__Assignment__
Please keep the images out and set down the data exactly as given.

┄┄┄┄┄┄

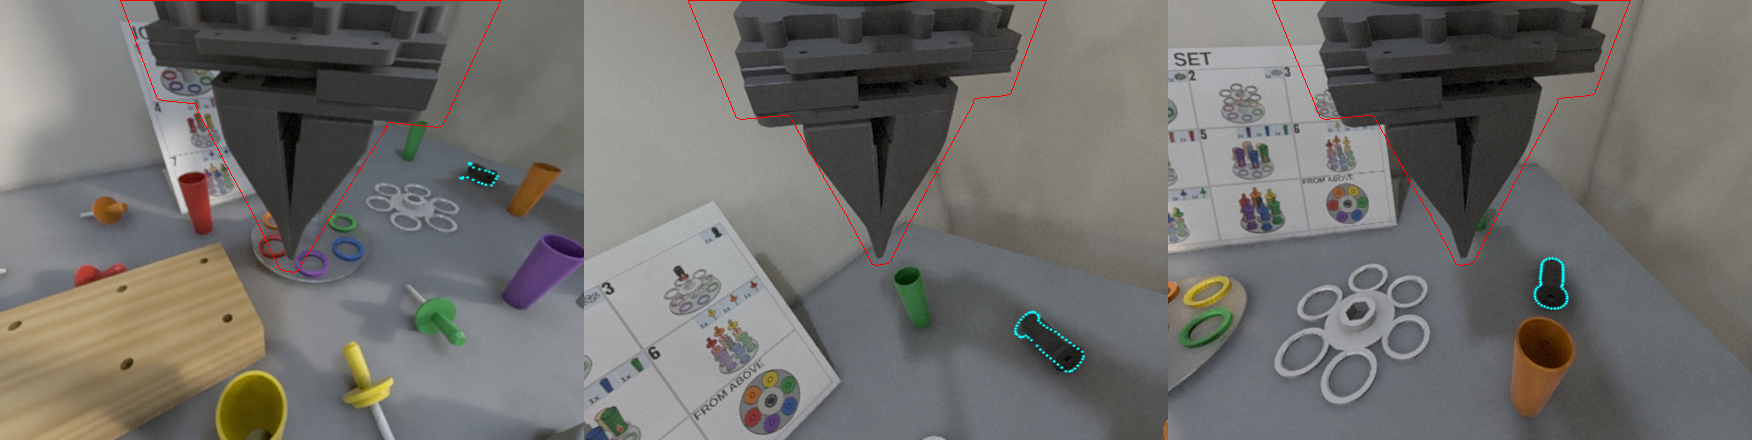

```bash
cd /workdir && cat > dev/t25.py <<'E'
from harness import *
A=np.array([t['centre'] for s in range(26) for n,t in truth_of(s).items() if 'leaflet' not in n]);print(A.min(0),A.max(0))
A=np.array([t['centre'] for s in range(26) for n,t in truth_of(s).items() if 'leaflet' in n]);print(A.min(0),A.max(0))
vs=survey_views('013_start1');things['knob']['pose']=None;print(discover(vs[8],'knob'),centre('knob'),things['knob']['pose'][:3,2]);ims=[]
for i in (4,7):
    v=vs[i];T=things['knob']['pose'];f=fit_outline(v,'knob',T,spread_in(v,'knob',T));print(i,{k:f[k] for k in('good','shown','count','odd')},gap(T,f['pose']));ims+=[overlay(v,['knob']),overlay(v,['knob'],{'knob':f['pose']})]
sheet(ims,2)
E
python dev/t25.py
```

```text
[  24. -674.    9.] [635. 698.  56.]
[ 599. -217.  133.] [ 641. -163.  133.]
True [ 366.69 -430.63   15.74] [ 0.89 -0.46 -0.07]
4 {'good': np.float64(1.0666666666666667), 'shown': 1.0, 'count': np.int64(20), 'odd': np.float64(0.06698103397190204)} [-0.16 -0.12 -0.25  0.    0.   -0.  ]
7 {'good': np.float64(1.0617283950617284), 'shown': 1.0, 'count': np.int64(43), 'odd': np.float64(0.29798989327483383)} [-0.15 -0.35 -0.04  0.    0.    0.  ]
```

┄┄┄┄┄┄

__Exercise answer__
```bash
cd /workdir && cat > dev/t25.py <<'E'
from harness import *
A=np.array([t['centre'] for s in range(26) for n,t in truth_of(s).items() if 'leaflet' not in n]);print(A.min(0),A.max(0))
A=np.array([t['centre'] for s in range(26) for n,t in truth_of(s).items() if 'leaflet' in n]);print(A.min(0),A.max(0))
vs=survey_views('013_start1');things['knob']['pose']=None;print(discover(vs[8],'knob'),centre('knob'),things['knob']['pose'][:3,2]);ims=[]
for i in (4,7):
    v=vs[i];T=things['knob']['pose'];f=fit_outline(v,'knob',T,spread_in(v,'knob',T));print(i,{k:f[k] for k in('good','shown','count','odd')},gap(T,f['pose']));ims+=[overlay(v,['knob']),overlay(v,['knob'],{'knob':f['pose']})]
sheet(ims,2)
E
python dev/t25.py
```

```text
[  24. -674.    9.] [635. 698.  56.]
[ 599. -217.  133.] [ 641. -163.  133.]
True [ 366.69 -430.63   15.74] [ 0.89 -0.46 -0.07]
4 {'good': np.float64(1.0666666666666667), 'shown': 1.0, 'count': np.int64(20), 'odd': np.float64(0.06698103397190204)} [-0.16 -0.12 -0.25  0.    0.   -0.  ]
7 {'good': np.float64(1.0617283950617284), 'shown': 1.0, 'count': np.int64(43), 'odd': np.float64(0.29798989327483383)} [-0.15 -0.35 -0.04  0.    0.    0.  ]
```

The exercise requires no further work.